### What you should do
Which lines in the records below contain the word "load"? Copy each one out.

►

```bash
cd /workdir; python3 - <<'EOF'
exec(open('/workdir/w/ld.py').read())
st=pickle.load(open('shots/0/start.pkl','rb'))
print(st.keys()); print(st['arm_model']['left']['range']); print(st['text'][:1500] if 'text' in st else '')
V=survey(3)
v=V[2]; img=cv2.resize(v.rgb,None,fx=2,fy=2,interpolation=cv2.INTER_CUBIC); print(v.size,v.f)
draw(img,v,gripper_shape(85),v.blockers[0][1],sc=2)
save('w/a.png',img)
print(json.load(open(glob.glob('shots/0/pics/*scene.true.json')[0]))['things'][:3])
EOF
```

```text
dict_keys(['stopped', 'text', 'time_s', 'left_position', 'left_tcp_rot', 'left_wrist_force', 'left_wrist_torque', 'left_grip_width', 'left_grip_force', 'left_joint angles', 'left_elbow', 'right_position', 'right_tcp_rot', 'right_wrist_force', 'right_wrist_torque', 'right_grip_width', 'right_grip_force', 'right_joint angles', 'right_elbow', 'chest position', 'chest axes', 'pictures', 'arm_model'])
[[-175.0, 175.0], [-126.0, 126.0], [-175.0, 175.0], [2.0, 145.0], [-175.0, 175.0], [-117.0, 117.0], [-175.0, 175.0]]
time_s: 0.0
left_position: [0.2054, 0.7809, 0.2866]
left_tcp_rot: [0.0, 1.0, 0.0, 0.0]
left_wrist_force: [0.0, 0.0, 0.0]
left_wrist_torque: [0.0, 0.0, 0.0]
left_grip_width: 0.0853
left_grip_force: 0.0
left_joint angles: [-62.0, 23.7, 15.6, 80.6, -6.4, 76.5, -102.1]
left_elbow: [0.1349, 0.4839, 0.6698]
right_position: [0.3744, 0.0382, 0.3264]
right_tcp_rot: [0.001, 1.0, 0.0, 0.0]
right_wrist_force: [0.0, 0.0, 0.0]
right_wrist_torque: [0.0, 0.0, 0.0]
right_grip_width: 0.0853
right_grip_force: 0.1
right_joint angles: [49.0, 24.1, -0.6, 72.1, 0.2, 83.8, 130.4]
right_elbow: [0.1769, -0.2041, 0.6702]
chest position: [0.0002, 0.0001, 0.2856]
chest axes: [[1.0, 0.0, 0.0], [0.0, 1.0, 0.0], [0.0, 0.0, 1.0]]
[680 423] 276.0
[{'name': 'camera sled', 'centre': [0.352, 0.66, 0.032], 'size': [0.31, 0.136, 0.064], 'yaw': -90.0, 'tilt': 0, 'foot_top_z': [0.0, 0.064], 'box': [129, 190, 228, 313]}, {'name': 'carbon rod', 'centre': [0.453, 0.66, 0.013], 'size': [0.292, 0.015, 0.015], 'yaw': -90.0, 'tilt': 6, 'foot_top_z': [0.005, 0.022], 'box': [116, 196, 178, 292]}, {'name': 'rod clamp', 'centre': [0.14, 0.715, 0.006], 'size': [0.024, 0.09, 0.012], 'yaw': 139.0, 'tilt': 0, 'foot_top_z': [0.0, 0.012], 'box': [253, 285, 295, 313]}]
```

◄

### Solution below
st=pickle.load(open('shots/0/start.pkl','rb'))
print(json.load(open(glob.glob('shots/0/pics/*scene.true.json')[0]))['things'][:3])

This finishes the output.